H21.11.6 福岡第4回期日のご報告

2009/11/06 7:36 に 福岡弁護団 が投稿   [ 2009/11/06 7:42 に更新しました ]
  11月6日、福岡の弁論がありました。
  第三次提訴原告のお母さんと施設長の意見陳述をしました。訴訟能力の問題は、被告から何も言われませんでした。
  重度の知的障害がある原告は証言席に座り、その横にお母さんが立って意見陳述をしました。子供に障害があるとわかってからどのように生活が変わり、日本の福祉制度をどのように感じたか、自分の力で子供と地域のつながりを作るためにどれだけ苦労したかというようなことを切々と訴えました。最後は涙を交えながら裁判官に訴え、とても感動的な意見陳述でした。
  施設長は、自分が小学校時代に差別は絶対にいけないと授業で教えられたこと、大学で写真を学んで養護施設の写真を撮影したときになぜここにはこんなに障害者が多いのだろうと思ったこと、差別をなくすためには障害者を隔離するようなことをせず、社会の中で障害者とふれあう機会をもっと作らないといけないと思って現在の施設の運営に携わるようになったこと等を話されました。施設には、敷島さんを始め絵や工作や陶芸など様々な創作活動をしている障害者がいて、その能力を伸ばして自己実現をしてほしいと思っているが、区分認定制度によって必要なサポートを受けられなくなり夢を絶たれるおそれもあるとも言われ、障害者自立支援法の問題点を浮き彫りにしました。
  次回期日は2月12日午前11時となりました。次回は、原告が通っている施設での仕事の状況をDVDに撮影して法廷で20分上映することにしました。

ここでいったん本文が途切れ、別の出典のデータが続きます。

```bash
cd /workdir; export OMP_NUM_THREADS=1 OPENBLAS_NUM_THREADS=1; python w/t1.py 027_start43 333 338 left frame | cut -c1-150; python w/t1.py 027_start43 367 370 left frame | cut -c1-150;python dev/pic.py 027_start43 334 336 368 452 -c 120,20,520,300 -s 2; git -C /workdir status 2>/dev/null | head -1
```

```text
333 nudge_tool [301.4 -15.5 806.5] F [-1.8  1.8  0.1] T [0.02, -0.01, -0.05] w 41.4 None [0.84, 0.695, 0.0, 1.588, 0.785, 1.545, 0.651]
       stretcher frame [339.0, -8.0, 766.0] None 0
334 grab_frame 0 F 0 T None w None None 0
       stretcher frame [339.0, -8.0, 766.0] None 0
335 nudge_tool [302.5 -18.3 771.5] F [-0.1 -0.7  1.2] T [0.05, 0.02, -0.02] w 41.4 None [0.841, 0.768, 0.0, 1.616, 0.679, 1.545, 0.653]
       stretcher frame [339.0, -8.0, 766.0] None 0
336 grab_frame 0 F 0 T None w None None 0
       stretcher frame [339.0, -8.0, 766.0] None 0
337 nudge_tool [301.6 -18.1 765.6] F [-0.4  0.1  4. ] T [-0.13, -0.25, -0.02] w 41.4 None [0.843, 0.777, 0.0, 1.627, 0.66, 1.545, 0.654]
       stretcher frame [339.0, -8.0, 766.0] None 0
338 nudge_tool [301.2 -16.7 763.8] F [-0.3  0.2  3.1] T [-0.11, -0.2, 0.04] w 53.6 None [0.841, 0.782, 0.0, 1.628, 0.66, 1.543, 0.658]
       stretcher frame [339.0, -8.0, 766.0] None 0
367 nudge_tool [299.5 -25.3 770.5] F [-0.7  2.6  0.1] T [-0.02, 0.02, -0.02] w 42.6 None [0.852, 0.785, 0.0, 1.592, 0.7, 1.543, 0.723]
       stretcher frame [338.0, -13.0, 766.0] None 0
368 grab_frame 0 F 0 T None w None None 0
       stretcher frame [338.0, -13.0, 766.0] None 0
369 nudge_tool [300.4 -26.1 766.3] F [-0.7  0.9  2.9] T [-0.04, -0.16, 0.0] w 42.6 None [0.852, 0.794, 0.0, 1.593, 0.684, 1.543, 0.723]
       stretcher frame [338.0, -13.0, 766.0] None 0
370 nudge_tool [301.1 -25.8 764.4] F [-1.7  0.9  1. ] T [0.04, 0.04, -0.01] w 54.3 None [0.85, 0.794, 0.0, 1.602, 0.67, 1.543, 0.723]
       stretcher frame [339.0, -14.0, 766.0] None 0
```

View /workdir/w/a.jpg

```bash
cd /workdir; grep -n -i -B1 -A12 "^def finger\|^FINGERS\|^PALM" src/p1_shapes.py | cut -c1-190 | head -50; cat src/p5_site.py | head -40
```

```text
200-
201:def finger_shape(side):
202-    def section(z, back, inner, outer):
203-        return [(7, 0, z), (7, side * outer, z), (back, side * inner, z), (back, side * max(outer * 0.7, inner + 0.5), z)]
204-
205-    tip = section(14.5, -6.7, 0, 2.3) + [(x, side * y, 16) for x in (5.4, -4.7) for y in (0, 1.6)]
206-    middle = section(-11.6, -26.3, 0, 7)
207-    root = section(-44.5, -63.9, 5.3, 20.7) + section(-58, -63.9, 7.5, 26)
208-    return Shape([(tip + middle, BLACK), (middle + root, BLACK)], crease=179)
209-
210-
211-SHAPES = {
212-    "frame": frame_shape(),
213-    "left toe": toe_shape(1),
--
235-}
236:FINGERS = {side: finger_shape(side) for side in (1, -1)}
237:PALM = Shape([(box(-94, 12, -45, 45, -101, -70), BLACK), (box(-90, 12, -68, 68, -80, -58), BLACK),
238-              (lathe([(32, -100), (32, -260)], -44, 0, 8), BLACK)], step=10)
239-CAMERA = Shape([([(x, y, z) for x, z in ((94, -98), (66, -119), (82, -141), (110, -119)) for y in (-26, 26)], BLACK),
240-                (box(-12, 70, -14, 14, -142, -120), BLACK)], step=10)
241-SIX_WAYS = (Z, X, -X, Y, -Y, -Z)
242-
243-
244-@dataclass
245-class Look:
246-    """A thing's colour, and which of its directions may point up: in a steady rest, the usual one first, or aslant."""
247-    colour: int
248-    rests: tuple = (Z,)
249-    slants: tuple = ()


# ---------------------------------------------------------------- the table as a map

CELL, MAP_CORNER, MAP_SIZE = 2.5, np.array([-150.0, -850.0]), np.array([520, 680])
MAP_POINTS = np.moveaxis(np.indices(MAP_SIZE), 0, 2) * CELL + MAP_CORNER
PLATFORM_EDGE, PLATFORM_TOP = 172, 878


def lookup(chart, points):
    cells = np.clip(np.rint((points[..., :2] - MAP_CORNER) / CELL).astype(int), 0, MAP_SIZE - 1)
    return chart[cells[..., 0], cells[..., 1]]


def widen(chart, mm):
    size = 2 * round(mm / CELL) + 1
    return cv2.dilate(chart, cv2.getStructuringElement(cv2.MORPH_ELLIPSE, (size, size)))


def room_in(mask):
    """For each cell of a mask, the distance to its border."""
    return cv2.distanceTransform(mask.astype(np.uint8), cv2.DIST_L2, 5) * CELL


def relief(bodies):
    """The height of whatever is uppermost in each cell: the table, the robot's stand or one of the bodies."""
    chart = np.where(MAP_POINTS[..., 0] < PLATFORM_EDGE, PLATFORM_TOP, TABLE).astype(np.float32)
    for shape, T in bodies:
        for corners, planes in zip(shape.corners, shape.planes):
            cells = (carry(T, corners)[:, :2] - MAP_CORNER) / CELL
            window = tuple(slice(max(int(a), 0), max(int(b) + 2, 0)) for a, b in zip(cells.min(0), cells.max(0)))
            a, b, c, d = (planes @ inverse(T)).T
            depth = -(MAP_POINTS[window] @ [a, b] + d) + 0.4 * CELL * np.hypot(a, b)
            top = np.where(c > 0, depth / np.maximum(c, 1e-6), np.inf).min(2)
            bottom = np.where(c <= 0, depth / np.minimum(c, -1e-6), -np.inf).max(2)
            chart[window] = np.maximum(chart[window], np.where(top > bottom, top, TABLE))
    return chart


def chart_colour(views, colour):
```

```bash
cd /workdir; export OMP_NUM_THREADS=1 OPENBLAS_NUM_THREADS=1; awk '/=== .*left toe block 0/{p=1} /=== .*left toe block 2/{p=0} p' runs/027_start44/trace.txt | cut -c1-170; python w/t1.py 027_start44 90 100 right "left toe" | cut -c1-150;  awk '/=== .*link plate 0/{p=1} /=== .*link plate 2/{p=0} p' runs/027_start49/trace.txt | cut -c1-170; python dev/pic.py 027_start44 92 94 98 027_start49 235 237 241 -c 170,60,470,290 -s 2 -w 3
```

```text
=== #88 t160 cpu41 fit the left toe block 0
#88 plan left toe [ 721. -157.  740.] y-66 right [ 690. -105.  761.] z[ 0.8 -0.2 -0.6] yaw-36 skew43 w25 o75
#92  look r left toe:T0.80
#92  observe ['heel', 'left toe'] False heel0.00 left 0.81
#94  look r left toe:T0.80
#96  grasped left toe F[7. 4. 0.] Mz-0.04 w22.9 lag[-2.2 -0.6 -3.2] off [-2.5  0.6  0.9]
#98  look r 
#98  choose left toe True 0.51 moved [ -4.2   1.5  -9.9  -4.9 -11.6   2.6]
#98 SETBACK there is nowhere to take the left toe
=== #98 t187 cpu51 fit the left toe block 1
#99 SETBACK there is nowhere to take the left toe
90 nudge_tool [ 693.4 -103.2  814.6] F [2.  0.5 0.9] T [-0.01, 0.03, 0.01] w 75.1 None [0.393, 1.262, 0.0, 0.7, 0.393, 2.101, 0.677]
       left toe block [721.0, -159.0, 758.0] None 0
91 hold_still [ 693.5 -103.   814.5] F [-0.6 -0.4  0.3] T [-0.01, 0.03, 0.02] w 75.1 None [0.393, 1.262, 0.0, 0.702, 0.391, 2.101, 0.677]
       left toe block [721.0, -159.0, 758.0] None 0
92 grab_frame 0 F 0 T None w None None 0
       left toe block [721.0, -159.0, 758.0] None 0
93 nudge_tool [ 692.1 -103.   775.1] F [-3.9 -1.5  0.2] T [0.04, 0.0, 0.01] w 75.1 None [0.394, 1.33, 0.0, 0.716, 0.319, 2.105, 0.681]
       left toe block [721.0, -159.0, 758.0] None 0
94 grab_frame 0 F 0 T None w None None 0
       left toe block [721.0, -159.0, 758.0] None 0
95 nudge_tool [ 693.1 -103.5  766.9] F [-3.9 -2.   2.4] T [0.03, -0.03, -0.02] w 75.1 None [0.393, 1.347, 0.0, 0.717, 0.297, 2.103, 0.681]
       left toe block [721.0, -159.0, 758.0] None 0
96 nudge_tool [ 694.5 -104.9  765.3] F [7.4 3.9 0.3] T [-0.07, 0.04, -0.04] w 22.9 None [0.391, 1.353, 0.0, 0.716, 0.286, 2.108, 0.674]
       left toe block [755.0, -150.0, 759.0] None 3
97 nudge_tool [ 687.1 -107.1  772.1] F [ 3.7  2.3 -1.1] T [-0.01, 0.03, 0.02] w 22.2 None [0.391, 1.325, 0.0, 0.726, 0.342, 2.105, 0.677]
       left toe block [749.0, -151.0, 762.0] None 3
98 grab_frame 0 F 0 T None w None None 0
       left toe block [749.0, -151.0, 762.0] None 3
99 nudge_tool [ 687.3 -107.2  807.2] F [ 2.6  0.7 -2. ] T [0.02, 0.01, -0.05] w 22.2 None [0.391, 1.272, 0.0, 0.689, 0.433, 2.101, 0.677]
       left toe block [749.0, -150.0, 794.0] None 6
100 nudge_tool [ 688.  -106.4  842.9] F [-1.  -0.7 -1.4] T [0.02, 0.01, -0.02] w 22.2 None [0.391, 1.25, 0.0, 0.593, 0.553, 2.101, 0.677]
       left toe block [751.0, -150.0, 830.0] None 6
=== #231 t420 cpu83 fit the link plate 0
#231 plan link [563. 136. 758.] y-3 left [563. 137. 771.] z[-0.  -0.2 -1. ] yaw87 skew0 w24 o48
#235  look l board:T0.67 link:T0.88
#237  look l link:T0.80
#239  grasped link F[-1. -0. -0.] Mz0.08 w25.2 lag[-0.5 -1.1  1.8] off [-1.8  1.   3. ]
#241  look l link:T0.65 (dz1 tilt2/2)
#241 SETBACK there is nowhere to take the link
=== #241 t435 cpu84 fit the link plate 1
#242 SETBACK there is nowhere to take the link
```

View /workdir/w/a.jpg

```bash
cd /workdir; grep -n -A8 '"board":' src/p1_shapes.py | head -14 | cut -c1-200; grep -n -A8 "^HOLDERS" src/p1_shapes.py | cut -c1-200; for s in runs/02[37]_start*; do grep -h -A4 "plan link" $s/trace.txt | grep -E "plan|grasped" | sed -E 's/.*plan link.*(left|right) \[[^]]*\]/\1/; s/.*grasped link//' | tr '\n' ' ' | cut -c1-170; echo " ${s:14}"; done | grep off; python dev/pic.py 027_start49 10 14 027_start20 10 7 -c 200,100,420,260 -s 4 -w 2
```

  今日の期日までにいくつか水面下での動きがありました。
  まず提訴してしばらくした頃、裁判所から審査請求の結果が第一回期日に出てない段階で意見陳述するのはどうかと言われましたが、弁論終結までに追完すればいいのではと言って認めてもらいました。ただし、代理人以外の意見陳述について被告から異議が出れば補佐人の申請をしてもらいますと言われ、結果としてその申請をしました。補佐人は一人に限るとは言われませんでした。
  次に、期日が近づいた頃、被告から訴訟遂行について見直す期間が必要なので期日を変更してほしいという上申書が出ました。これに対しては、広島をはじめとして期日を開いたうえで3ヶ月程度の期間をあけて次回期日を指定しているので、変更する必要はないという意見書を出し、期日変更申請を却下してもらいました。

  今日の弁論の後の進行協議で、裁判長は、政府との交渉の日程は決まったのですか等と言い、政治解決の行方を気にしているようでしたが、平行して訴訟を続け、通常どおり主張立証をおこなっていくと伝えました。